The scents of lilacs, fudge, and horse manure mingle to form the distinctive aroma of Mackinac Island in early June. The tourist season is not yet in full swing; it starts in earnest with the Lilac Festival, the first day of which will be our final day on the island. A mild winter and an early spring encouraged the lilacs to bloom early; two days before the festival opens, they are already slightly past their peak. The scent of the fudge will peak about the time the scent of the horses does, in the hottest days of July and August.
When the Grand Hotel first opened its doors on July 10, 1887, July and August were the entire season. During the summer, life in the cities, as Bob Tagatz, the resident historian, points out, was unbearable. It wasn’t simply the lack of air conditioning, or a dearth of lilacs and fudge shops to mask the scent of the horses, but the smoke and the heat from the foundries and factories, and, in such railroad hubs as Chicago, the stench of blood and guts from the slaughterhouses. The railroads had helped to make city life in the summer unpleasant, but they offered relief to those who could afford it. The Grand Hotel, constructed and owned by the railroads, quickly became the premier destination for the children of the Gilded Age. The sons and daughters of robber barons and rising Midwestern industrialists spent not two nights, but a full two months on Mackinac Island, the crown jewel of the Great Lakes.
The history of the Grand Hotel is fascinating, from its construction in 93 days through its years as a speakeasy during Prohibition, to 1951, the first year it ever turned a profit, down to today, as it enters its third generation as a family-owned business. A few days each week, Bob Tagatz regales guests with tales of the past 125 years on one end of the famous porch of the Grand Hotel, the world’s longest at 660 feet.
My wife and I are on Mackinac Island to celebrate our 20th wedding anniversary. We have been to the island a number of times—we spent two nights at the Chippewa Hotel, down on the harbor, on our honeymoon—but this is only our second stay at the Grand Hotel. As we had two years ago in September, when we were able to bring our entire family (“infants” 11 and under stay and eat free), we spent much of our three days on the island on the porch, enjoying the breeze and the conversation with each other and with our fellow guests. When the weather is perfect (as it was every day we were there) the view across the Straits of Mackinac is breathtaking; when the storms roll in and the seas rise, it is even more so, at least for a boy who grew up on the shore of Lake Michigan and who still thrills at the sight of giant ore boats making their way through the darkened straits, guided by the beacons of lighthouses that are more than romantic relics of a distant past.
When I was a boy, summer lasted forever; now, it is over in the blink of an eye. This is not simply a function of age; our three days at the Grand Hotel feel more like ten, and an entire summer season, back in the late 19th or early 20th centuries, must have seemed like a year in itself, to young and old alike.
The porch of the Grand Hotel has a civilizing effect on its guests. The occasional cellphone or iPad makes its appearance, but laptops are few and far between, and newspapers and books are more than decoration for the tables placed between the rockers. People who have built houses without porches will sit contentedly for hours, holding the kinds of conversations with strangers that their grandparents once held with their neighbors.

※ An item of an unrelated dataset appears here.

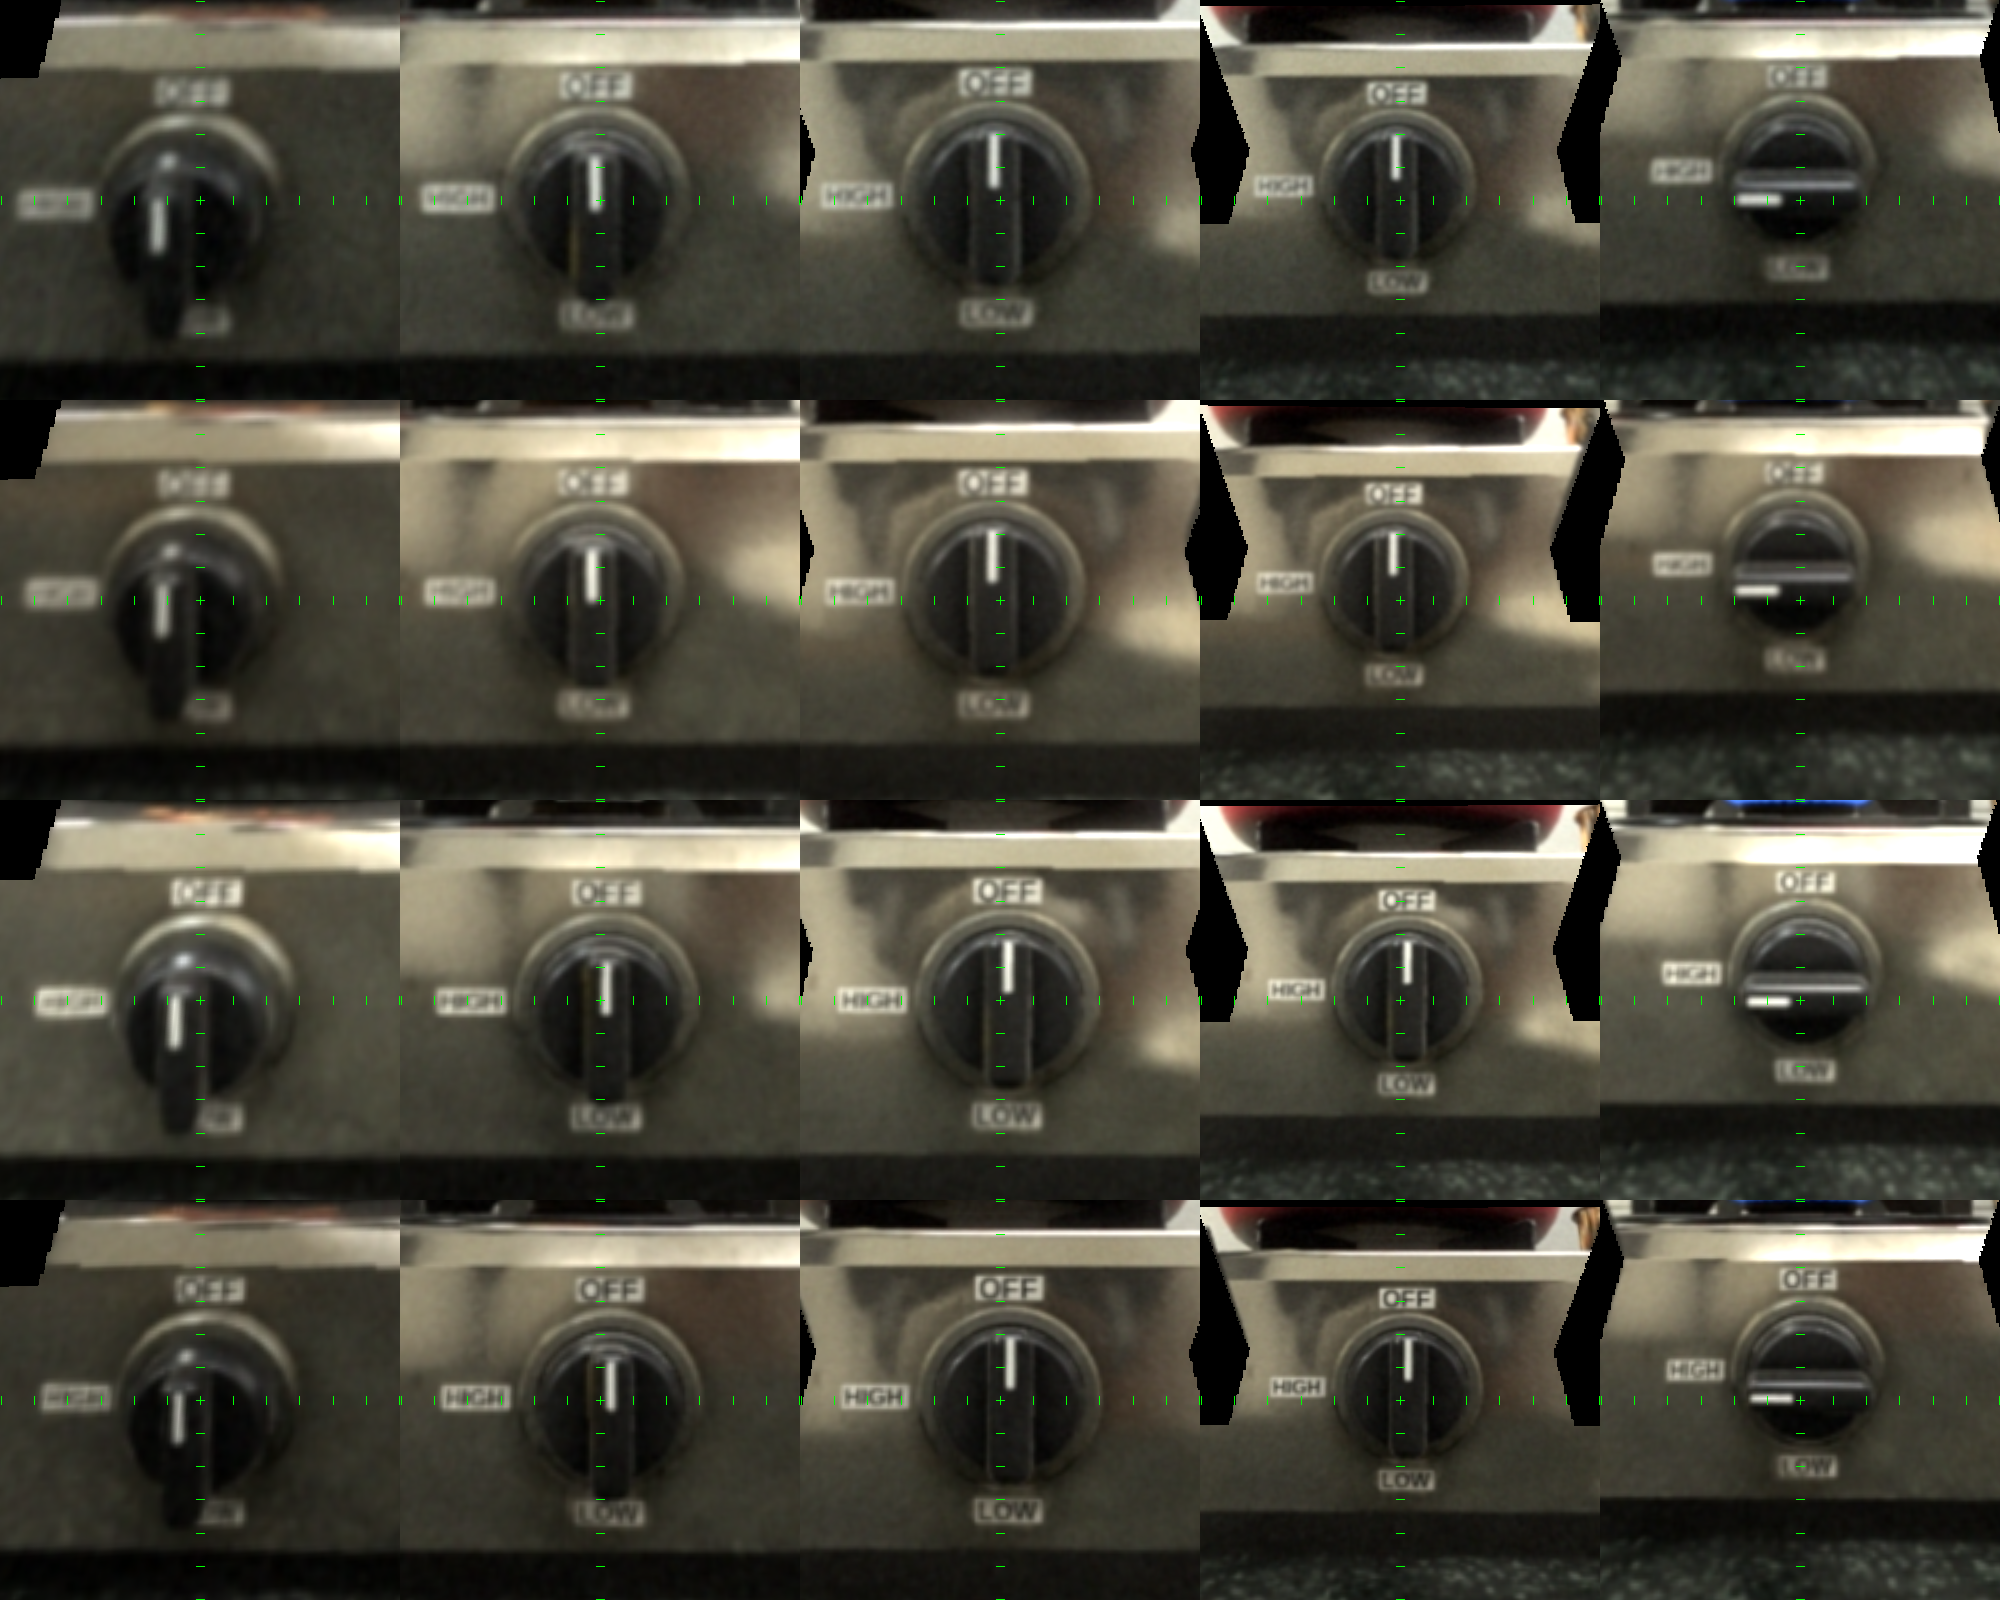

Bob Tagatz’s most amusing tales concern the activities that various social directors at the hotel dreamed up to keep their guests occupied, and the Grand still provides a full slate of activities. But many are looking for what Amy and I have come here to find—not exactly peace and quiet, because a hotel this size is always brimming with life (and there is always live music playing somewhere in the Grand), but an atmosphere that acknowledges, contrary to what even Christian authors tell us today, that life isn’t all about the journey: The destination matters, too.
Much of Europe shuts down for the entire month of August; this, some Americans remark with scorn, is what separates us from our European cousins. They are correct, but not in the way they think. With all of our “labor-saving” technology, we work more hours than ever before, and we fill up what little leisure is left with premeasured entertainment that keeps us constantly aware of the passage of time. When I was a boy, summer lasted forever; now, it is over in the blink of an eye. This is not simply a function of age; our three days at the Grand Hotel feel more like ten, and an entire summer season, back in the late 19th or early 20th centuries, must have seemed like a year in itself, to young and old alike.
But back in what Bob Tagatz calls “the United States of Generica,” time rushes on. And to what end? To work all year, and to pile up debt, to fill our lives with Chinese-made contraptions that soon will clutter landfills, and our bodies with fast food that will preserve us in our early graves. All of this seems self-evidently right to most Genericans today; yet to work all year to spend a month on Mackinac Island would be dismissed as the height of frivolity.
Such thoughts, however, belong to a different day. For now, on the porch, time slows to a crawl.